Дополнение к “Фатальному монтажу”

Прерогатива старого сознания — сезон. Время демисезона — это время ожидания сезона. Искусство снимать демисезон — искусство отнестись к демисезону как к сезону.

Мегафигура — суперперсонаж, то, что таит возможность для развития сюжета.

Метафигура — суперперсонаж после смерти в сюжете.

Т.о. “Сумасшедший принц. Японец” построен целиком на игре между мега- и мета- фигурами.

Соответственно понимается соотношение между мега- и мета- предметами.

Метаграмматика — это грамматика, описывающая переход из мега- в мета-.

Здесь эксперимент скреплен с теорией, сама теория является экспериментом.

Репетиция с актером с помощью дистанцирования. Перенос на третье лицо или текст (предмет).

Метаряд — вереница мертвых кусочков в объеме одной врезки.

Сила врезки — мощность воздействия врезки на сюжет, метасущность определяется ее метасмыслом: чем более мощный объем соответствует пространству мертвых кусочков, тем видней необходимость врезки, что и придает оказавшемуся в результате наложений элементу ткани надежду на мегакачество.

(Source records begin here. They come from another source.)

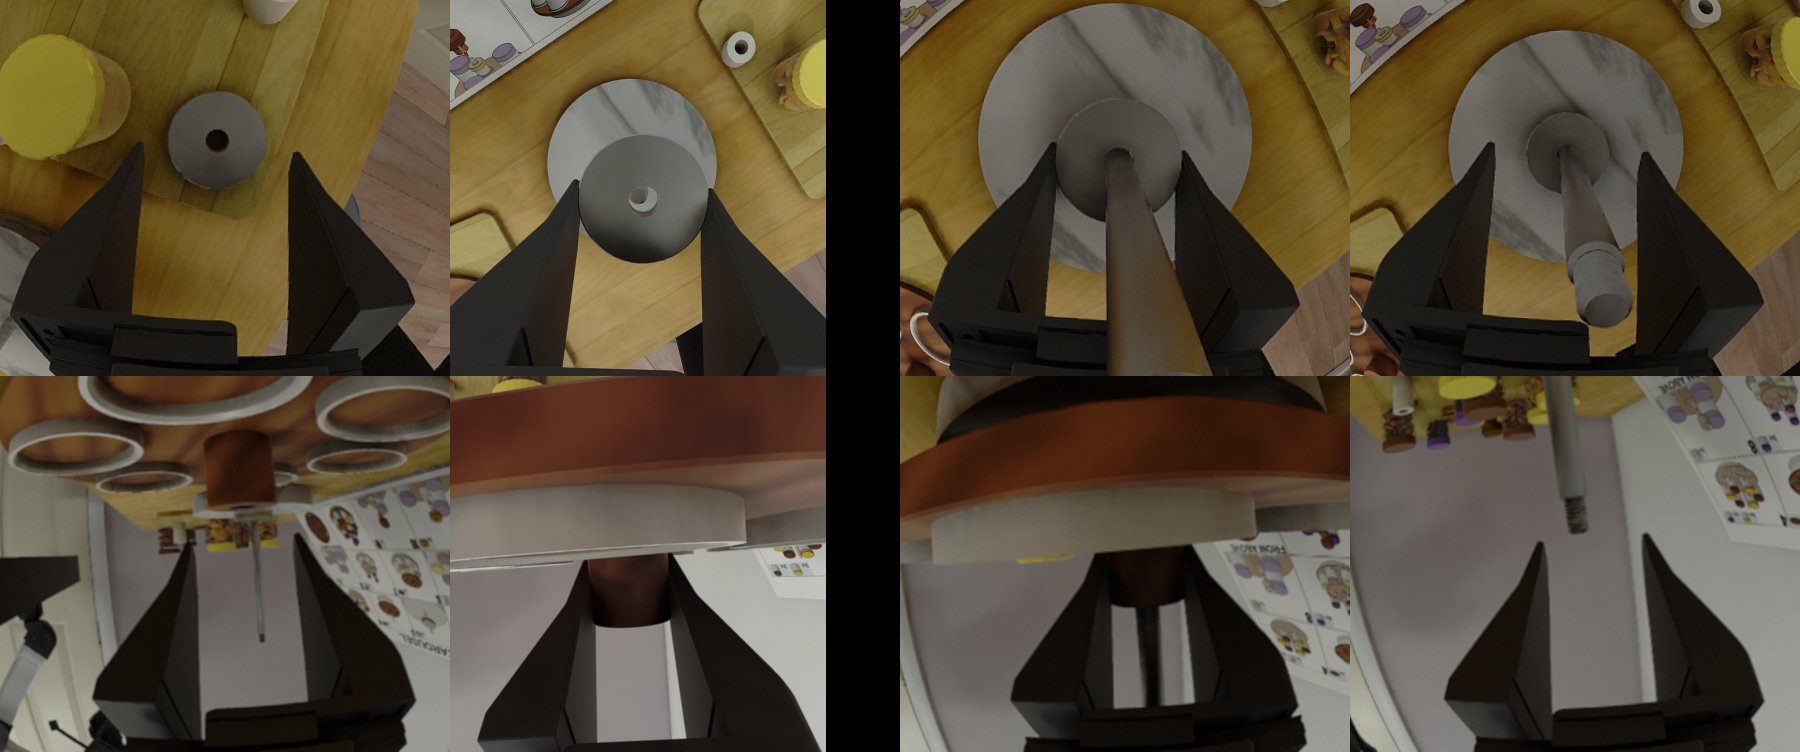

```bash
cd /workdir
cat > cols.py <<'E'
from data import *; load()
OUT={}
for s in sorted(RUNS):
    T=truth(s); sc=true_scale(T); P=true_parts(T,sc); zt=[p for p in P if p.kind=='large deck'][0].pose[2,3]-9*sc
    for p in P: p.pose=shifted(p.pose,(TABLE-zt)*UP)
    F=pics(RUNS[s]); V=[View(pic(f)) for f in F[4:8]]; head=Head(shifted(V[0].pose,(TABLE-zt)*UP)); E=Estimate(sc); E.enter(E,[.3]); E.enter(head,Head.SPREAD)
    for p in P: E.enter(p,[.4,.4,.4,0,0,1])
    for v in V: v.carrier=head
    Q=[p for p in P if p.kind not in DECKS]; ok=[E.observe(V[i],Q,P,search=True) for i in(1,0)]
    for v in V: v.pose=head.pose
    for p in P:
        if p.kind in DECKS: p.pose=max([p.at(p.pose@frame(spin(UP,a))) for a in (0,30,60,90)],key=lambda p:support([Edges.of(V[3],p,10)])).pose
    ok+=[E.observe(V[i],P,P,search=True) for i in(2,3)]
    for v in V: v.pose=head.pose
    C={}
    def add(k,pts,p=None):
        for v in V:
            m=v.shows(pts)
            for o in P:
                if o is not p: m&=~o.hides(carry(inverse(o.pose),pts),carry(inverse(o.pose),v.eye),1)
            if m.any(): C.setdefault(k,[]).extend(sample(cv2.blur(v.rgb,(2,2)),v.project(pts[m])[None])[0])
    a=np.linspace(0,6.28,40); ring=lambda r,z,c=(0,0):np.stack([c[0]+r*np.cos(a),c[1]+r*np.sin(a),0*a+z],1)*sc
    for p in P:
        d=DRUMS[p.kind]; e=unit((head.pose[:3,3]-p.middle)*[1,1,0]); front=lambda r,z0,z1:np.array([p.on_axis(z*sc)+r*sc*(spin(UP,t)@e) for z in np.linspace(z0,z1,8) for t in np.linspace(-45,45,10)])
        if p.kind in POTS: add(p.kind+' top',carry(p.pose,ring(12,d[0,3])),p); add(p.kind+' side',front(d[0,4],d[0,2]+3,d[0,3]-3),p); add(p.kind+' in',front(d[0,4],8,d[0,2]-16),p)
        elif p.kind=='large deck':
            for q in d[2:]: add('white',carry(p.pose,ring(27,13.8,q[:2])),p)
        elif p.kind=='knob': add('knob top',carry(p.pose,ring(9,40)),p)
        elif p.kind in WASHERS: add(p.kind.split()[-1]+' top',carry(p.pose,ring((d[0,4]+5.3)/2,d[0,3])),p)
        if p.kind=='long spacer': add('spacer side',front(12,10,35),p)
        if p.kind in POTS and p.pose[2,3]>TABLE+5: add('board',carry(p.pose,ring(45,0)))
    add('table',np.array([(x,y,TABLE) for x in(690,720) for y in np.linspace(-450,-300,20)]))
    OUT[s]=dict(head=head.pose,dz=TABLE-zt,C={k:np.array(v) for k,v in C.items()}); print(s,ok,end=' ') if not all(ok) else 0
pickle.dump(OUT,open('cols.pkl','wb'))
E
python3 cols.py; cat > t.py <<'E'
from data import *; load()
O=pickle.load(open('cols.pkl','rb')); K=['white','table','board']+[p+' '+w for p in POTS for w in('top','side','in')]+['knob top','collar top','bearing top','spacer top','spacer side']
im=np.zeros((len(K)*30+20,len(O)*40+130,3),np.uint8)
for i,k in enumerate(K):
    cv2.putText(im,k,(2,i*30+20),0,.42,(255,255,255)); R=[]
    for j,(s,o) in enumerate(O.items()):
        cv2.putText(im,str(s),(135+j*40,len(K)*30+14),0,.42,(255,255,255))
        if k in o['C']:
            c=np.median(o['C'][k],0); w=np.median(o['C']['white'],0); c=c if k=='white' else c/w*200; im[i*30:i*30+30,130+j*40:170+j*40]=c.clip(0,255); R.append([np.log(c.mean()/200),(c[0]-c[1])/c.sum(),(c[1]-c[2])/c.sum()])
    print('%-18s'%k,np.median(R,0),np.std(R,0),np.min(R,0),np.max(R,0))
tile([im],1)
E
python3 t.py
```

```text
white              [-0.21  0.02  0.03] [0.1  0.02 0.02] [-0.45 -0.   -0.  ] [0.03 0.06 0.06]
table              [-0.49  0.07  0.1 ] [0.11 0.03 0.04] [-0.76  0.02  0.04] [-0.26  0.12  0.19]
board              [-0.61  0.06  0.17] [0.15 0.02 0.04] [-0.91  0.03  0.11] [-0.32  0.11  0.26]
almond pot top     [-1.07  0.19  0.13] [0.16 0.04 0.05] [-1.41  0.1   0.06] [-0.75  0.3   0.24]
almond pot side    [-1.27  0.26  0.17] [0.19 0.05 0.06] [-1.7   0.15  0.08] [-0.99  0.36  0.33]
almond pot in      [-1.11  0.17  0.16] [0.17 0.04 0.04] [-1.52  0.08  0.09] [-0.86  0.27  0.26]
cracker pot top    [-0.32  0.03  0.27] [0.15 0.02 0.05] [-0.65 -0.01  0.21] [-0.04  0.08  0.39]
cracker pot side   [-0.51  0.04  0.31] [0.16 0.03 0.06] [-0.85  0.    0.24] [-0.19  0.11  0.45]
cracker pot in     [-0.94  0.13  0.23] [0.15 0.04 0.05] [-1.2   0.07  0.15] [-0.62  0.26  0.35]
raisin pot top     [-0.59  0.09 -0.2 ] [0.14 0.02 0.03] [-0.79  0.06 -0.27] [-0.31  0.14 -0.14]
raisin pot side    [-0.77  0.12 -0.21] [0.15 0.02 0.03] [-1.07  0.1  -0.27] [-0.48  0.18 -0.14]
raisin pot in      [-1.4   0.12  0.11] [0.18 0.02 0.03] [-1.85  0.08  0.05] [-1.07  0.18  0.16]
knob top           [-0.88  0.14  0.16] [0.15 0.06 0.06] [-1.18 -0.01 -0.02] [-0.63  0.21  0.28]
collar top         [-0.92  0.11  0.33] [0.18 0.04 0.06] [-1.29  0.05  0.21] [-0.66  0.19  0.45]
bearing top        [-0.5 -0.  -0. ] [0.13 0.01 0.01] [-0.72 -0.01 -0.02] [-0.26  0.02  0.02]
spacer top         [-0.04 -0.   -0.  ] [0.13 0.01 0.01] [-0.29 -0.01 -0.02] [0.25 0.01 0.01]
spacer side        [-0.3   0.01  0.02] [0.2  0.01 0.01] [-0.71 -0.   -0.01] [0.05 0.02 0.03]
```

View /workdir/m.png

Мой хаос — это всегда порядок, а их порядок — это страшный хаос (из монолога видеоматки).

Принцип Хичкока — композиция в экспозиции.

Принцип Батыя — уничтожение композицией сюжета через захват.

Принцип Гераклита — композиция в осколках.

Художественно полноценная ткань в своем самом мощном, самом сокровенном узле получает врезкой как бы “по мордам” кусок ткани, несопоставимый ни по жанру, ни по истории, ни по чему, как бы пришедший из другого измерения, но все же соизмеримый по притчевому смыслу и энергетике. Пример: в сцене с розыском фонарика в “Преступном репортаже” Бертрана Тавернье на вопрос Роми Шнайдер “Кто ты?” — ответ:

— Я, —  крупный план: губы, от губ до глаз начинают пробиваться усы с мощными аккордами в музыке, — Чарли Чаплин. — Рука тянется к котелку. “Конец фильма”.

 

1 Под медленным видео понимается принцип съемки единой непрерывной линией.

2 Под фатальным монтажом понимается такой монтаж, когда сама съемка фильма оказывается его монтажом.